I don't know what it is about those stands that everything is so fucking awesome that they make. Not all of them though, I never eat from a stand that has a skinny person cooking. If they won't eat their own food, I'm sure as hell not going to pay them to fuck up my arteries. Down in Pacific Beach, San Diego, they have some great little burrito and burger stands. One of them even has chinese food, and if you walk around to the back they sell just about everything in the world. I'm serious. I bought some taco's, went around back, and bought some flip flops, a CIA hat, and some sunglasses, and I think the total was $16.
Your right they cannot all be that good I always had good look at the Carlsbad swap meet down in the valley. I'm just starved so it all sounds good. I'm trying to help out wifey with her Nutrisystems diet by going on it with her. We bought the 45 day food deal and then spent two weeks not buying any groceries and thinking of ingenious ways to do with what we had till now all the cabinets are empty. Our last dinner was like two cans of tuna, a box of fettuccini noodles, and some cheese sauce, Oh and a can of green peas. Now it’s all nutrisystem going on two days.
Misery loves company. I hear if you dangle a diamond ring in front of a treadmill she'll run her ass all the way back to her college weight.

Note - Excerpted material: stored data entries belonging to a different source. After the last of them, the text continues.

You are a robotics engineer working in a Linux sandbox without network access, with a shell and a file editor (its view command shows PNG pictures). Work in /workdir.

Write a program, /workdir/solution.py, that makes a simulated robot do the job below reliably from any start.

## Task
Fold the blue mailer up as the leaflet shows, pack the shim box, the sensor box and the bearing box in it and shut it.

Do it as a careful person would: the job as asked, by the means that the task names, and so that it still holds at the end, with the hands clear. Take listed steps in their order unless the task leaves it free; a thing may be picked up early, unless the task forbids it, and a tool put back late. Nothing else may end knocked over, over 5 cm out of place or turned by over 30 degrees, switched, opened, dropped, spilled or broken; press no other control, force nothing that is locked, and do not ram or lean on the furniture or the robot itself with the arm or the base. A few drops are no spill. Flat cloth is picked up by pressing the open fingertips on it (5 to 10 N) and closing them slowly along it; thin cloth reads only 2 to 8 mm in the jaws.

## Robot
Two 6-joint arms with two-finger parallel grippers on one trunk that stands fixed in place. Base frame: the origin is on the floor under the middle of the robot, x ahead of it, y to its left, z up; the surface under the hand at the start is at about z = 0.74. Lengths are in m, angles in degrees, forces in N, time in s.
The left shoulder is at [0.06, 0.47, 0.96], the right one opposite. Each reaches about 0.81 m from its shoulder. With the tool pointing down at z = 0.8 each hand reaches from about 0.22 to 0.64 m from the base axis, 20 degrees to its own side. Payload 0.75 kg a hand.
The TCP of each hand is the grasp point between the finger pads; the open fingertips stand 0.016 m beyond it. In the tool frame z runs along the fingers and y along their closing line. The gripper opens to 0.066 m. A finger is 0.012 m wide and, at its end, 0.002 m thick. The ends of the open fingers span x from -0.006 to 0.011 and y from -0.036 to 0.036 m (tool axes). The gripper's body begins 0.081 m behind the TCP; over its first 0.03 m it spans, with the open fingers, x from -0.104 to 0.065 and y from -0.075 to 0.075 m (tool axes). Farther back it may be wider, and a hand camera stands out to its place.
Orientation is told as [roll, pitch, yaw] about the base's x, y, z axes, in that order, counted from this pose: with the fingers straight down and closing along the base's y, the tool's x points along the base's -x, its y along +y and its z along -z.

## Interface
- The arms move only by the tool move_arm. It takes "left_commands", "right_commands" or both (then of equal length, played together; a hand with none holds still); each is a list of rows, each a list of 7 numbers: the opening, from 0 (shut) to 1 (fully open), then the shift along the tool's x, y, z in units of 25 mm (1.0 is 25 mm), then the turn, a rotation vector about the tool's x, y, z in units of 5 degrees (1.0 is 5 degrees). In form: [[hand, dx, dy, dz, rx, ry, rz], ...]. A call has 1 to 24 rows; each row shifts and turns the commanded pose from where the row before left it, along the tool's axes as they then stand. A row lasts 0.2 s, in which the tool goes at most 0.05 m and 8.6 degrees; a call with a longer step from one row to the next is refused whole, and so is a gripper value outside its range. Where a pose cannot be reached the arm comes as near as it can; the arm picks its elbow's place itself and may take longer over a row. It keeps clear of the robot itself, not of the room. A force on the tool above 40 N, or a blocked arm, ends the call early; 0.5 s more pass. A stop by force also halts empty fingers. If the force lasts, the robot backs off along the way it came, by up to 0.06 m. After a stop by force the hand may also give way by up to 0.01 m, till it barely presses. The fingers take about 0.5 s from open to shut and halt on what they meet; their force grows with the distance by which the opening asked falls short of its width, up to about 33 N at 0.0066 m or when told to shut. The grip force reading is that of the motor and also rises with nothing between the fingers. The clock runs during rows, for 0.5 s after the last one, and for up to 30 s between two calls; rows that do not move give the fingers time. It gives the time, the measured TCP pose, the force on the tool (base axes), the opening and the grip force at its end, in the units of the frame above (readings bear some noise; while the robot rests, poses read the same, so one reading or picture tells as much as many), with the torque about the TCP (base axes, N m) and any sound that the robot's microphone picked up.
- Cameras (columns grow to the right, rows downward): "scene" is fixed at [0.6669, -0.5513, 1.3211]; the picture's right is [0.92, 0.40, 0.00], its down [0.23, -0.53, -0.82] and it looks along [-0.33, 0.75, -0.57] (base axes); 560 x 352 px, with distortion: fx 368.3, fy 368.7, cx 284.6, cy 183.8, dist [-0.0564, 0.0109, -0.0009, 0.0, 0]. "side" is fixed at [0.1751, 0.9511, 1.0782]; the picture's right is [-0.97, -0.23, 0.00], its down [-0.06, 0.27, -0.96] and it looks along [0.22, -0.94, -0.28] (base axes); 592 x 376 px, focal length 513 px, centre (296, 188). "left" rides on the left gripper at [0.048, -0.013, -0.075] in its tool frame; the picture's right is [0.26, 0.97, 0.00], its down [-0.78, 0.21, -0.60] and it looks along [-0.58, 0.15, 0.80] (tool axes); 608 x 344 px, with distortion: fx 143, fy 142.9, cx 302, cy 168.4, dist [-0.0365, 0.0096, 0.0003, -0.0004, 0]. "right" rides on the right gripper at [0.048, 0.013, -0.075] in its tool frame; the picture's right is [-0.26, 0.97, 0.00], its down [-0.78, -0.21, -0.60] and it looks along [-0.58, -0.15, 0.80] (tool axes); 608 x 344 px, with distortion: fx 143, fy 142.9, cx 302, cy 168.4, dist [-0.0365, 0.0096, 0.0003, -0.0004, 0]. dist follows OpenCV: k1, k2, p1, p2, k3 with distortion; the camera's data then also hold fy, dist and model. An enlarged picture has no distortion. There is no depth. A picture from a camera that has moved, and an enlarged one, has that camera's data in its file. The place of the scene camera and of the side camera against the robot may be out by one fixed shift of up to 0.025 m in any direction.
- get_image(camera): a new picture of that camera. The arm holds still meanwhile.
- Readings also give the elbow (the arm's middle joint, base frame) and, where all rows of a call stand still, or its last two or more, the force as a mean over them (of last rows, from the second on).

I'm too cheep. Diamond ring not to be laughed at 1000+ bucks, Treadmill 500 bucks, Nutrisystem food supply and kit for two ~500.00 and some misery.
Joe wrote... Fucking a woman who even remotely resembles the one you first got together with, Priceless. Everytime I get a girl, and we become a couple she gains weight like it was going out of style. Why is it that once I decide that a girl is wonderful enough that I'm going to devote myself solely to her she decides that's a good time to start consuming every chocolate bar she can find. It's fucked up, and I'm not gonna take it anymore.